The album kicks off with Nonpareil of Favor, which features those overdubbed Barnes’s vocals that end up creating a rather distinctive choir to back Barnes’s Bowiesque yips and squeals. Like most of the tracks on the album, style and tempo is in constant flux, ending with a pounding rhythm, reverbing guitars and vocals sounds that mimic fingers spinning around the rims of wineglasses and creating a perverse music of the spheres. It melds into Wicked Wisdom, which brings in a funky bassline, and Georgie Fruit takes centre-stage as a “black she-male” while borrowing lines out of Queen’s songbook. The album continues into a psychedelic disco number called For Our Elegant Caste, in which Barnes’s falsetto coos “we can do it softcore…you should know I take it both ways” – it feels a bit like a transsexual Syd Barrett doing the hustle. This track, in turn, blends into the broad piano chording and brief moment of sober self-reflection (“Why am I so damaged? Why am I so troubled?”) in Touched Something’s Hollow before exploding into the trumpet-led symphony of An Eluardian Instance that carries hints of A Sentence of Sorts in Kongsvinger. However, four minutes into this song, it decides it wants to be an entirely different song before abruptly entering into Gallery Piece, which reminds me of some of the sentiments in Prince’s If I Was Your Girlfriend; the pumping rhythm backs the plethora of conflicting desires involving his/her lover (scratch your cheeks, tell you lies, write you books, crash your car, paint your nails, braid your hair, make you paranoid, etc.) as though the narrator’s id has taken over and is calling the shots as they emerge.

Women’s Studies Victims alternates between a heartbeat vibrating through walls of muscle and circuit board, ghostly voices that sound like they’re drifting through a grey haze of cerebral matter, and Barnes’s rapping over galactic organ. St. Exquisite’s Confessions is an urban-weary ballad that uses brilliant, unexpected lyrics like “sky pregnant with maggots” and “we give each other sobriquets” over a slow jam with harp-like strums of guitar.
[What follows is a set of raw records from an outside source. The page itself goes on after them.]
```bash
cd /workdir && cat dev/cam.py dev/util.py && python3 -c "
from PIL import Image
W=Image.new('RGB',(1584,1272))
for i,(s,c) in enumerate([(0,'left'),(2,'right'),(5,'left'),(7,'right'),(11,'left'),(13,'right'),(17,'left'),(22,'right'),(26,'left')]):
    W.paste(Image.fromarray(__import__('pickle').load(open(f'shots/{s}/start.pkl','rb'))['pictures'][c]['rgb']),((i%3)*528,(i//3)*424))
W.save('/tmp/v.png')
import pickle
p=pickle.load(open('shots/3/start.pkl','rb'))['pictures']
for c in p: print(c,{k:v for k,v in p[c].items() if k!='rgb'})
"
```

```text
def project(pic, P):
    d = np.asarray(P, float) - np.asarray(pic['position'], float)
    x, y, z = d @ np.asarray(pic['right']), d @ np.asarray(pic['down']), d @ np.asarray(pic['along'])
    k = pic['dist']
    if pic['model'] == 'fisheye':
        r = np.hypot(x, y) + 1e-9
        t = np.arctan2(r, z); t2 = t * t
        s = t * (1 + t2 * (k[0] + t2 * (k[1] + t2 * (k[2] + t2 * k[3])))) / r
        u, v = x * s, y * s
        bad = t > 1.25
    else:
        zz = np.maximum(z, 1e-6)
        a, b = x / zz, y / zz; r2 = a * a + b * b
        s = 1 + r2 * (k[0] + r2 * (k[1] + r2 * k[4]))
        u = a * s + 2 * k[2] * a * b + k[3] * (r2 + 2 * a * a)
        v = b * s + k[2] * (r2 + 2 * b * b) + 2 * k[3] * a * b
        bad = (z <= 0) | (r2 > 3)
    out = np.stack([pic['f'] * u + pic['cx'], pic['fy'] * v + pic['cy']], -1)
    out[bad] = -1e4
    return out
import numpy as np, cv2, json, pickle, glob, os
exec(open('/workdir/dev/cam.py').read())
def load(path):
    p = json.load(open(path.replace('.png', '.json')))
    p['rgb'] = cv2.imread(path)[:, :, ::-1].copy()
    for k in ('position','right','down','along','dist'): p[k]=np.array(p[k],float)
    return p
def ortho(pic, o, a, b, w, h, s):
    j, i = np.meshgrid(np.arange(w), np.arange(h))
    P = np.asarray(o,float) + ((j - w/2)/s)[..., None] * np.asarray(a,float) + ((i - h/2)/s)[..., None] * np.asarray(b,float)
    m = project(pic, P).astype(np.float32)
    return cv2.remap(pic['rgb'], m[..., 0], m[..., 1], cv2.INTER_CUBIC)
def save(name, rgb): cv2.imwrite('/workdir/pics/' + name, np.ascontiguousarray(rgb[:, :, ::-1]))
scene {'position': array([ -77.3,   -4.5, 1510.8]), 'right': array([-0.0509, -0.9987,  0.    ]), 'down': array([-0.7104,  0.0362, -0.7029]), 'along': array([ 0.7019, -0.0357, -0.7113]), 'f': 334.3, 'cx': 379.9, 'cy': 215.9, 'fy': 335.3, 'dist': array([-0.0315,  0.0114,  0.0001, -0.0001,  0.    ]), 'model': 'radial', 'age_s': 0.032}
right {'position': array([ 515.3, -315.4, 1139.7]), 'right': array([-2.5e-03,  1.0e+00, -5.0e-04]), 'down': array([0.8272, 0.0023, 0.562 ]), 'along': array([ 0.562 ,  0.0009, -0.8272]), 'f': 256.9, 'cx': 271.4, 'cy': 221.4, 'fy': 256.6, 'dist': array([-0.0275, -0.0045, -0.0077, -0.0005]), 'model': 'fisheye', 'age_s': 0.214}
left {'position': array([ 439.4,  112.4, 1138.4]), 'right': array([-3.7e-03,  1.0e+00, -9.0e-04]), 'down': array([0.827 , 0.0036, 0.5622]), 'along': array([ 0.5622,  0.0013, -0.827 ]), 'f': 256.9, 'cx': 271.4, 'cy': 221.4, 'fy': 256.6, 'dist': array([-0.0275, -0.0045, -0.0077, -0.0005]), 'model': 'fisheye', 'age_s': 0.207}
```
Triphallus, To Punctuate! features more of Barnes’s lyrical talents as he uses lines like “the greek chorus of my skull is choking on their dulcet tones” and “filling your womb with black butterflies” while bemoaning a lover’s newly-found fame and success. This then leads into And I’ve Seen a Bloody Shadow where obstacles appear and there is “bad weather in my temporary head” as sonic walls of paranoia seem to close in. The transition between this track and the following Plastis Wafers is even more abrupt and sounds like someone tuning in an entirely different channel of the narrator’s brain in mid-thought. This track is one of the more overt odes to sex as the narrator muses over what it feels like to be inside his/her lover and the kinkiness of role play extending to roles in Oedipus Rex. The Greek myth leitmotif stitches the song together as the narrator takes on yet another role as Orpheus and the music shifts into an echo-drenched, cavernous netherworld as though he/she could have finally entered fully inside his lover and curled up inside the darkness of another. The song ends with a tribal dance of demonic voices that feel like they’re circling, dilating and contracting like discoball reflections on the ceiling and walls of this dark place.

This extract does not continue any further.